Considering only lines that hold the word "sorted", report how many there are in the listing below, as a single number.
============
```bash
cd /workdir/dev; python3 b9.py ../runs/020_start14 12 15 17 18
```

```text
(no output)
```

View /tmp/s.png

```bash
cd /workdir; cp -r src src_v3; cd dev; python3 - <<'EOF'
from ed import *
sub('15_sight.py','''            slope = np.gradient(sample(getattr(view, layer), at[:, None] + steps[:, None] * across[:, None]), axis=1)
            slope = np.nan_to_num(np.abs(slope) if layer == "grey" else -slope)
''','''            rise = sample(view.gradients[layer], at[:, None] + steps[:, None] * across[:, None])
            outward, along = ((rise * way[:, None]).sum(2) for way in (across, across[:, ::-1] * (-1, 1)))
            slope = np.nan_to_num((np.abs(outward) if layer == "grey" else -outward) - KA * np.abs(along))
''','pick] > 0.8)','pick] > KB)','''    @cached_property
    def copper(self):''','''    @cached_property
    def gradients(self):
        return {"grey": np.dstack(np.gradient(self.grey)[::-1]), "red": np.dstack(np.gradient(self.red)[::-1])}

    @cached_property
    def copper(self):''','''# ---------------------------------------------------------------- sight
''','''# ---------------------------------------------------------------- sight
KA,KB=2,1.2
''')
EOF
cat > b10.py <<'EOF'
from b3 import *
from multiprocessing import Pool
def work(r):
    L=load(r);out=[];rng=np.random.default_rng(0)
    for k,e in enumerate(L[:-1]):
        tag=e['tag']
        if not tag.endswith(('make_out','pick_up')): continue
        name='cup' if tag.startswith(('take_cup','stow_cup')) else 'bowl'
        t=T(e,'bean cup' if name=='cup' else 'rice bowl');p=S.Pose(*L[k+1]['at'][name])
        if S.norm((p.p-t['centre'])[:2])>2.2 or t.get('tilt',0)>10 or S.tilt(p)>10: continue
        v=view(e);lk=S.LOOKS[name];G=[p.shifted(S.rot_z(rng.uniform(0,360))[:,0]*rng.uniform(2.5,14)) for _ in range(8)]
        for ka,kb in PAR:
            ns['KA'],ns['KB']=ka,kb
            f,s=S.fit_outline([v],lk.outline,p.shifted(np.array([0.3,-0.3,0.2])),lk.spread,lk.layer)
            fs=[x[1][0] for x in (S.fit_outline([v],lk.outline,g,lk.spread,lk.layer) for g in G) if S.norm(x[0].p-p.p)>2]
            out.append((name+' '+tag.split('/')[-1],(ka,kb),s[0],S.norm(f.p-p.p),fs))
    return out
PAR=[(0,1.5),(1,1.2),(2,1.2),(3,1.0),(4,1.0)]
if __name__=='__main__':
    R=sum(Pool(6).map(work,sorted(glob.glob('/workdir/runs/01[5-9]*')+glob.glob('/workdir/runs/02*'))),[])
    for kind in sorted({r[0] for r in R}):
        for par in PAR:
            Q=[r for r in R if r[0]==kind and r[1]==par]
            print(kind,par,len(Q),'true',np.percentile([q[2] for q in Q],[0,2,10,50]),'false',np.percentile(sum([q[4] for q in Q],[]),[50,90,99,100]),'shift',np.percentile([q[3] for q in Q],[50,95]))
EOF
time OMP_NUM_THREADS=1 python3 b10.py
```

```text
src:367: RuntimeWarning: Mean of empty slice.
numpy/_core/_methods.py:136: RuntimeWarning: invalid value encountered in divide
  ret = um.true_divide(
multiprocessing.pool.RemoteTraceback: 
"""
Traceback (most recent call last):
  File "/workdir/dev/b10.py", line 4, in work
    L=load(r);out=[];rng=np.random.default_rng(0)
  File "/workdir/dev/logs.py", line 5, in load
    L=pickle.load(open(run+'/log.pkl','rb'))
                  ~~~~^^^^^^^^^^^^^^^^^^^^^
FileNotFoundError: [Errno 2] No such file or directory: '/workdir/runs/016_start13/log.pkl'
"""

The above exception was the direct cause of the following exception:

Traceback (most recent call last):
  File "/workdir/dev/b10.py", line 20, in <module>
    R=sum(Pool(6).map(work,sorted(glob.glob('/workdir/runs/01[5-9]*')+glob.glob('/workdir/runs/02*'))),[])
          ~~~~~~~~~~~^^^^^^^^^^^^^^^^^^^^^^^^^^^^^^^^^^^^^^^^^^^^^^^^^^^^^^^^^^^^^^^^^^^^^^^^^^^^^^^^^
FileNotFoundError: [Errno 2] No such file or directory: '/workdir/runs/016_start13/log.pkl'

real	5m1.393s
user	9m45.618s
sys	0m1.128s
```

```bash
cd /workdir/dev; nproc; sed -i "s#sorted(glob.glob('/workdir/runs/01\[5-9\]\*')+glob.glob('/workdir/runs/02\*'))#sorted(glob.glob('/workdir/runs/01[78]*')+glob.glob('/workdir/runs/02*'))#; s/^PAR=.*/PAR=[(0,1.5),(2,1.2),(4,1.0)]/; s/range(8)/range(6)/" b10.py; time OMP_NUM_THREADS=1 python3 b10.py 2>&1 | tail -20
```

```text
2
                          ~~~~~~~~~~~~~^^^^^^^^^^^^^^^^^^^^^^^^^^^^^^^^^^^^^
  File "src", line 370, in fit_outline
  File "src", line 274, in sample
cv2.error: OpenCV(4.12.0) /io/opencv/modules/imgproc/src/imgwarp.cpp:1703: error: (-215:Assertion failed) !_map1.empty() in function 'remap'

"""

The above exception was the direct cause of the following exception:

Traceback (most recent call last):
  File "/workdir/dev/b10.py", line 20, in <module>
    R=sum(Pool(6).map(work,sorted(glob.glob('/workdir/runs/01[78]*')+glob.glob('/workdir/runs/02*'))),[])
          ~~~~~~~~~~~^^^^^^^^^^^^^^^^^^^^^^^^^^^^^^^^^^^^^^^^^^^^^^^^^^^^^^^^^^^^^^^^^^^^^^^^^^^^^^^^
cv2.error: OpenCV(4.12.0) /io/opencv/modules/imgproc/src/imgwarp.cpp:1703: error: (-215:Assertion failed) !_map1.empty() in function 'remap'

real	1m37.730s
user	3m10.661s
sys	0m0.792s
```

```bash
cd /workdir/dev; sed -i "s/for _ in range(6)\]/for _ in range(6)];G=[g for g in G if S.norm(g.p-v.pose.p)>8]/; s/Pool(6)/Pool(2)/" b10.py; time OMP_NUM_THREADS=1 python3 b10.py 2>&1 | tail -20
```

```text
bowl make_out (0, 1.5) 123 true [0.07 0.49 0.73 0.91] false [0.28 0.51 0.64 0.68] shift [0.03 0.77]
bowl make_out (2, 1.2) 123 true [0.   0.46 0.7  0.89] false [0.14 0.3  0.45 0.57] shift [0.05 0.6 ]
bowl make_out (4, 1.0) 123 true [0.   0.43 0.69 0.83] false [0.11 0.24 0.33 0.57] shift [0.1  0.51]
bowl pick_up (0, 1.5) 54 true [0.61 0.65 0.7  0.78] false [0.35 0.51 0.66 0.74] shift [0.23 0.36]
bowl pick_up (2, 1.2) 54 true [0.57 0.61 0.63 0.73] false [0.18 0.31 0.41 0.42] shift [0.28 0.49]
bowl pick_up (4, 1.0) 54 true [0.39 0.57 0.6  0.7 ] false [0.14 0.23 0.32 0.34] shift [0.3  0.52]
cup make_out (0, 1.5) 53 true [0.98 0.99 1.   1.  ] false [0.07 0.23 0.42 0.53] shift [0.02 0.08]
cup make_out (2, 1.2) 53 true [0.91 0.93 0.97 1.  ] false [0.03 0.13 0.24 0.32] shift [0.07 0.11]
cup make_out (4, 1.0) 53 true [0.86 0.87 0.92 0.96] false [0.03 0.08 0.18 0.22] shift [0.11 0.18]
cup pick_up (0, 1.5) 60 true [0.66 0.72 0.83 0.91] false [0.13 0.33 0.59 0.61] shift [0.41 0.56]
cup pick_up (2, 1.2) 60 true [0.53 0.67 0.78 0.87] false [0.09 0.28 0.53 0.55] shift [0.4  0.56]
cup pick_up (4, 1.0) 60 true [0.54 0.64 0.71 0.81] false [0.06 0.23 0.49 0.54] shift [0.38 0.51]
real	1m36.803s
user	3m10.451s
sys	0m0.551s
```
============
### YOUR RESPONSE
5